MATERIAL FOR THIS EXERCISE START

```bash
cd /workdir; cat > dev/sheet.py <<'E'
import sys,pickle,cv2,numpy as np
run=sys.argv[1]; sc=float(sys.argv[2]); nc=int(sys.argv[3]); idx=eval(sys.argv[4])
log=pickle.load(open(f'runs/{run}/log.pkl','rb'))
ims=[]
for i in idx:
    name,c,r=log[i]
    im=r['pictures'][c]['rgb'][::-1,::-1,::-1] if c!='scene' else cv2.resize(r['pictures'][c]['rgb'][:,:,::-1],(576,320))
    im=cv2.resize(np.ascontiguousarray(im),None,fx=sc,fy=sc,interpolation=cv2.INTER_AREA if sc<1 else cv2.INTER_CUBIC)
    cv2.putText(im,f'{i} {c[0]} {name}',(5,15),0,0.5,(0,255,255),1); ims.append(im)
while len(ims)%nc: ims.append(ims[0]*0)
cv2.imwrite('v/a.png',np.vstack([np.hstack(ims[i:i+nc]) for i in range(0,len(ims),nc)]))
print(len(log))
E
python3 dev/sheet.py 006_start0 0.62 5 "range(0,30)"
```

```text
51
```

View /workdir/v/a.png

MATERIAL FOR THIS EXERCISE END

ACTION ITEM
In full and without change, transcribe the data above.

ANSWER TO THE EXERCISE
```bash
cd /workdir; cat > dev/sheet.py <<'E'
import sys,pickle,cv2,numpy as np
run=sys.argv[1]; sc=float(sys.argv[2]); nc=int(sys.argv[3]); idx=eval(sys.argv[4])
log=pickle.load(open(f'runs/{run}/log.pkl','rb'))
ims=[]
for i in idx:
    name,c,r=log[i]
    im=r['pictures'][c]['rgb'][::-1,::-1,::-1] if c!='scene' else cv2.resize(r['pictures'][c]['rgb'][:,:,::-1],(576,320))
    im=cv2.resize(np.ascontiguousarray(im),None,fx=sc,fy=sc,interpolation=cv2.INTER_AREA if sc<1 else cv2.INTER_CUBIC)
    cv2.putText(im,f'{i} {c[0]} {name}',(5,15),0,0.5,(0,255,255),1); ims.append(im)
while len(ims)%nc: ims.append(ims[0]*0)
cv2.imwrite('v/a.png',np.vstack([np.hstack(ims[i:i+nc]) for i in range(0,len(ims),nc)]))
print(len(log))
E
python3 dev/sheet.py 006_start0 0.62 5 "range(0,30)"
```

```text
51
```

View /workdir/v/a.png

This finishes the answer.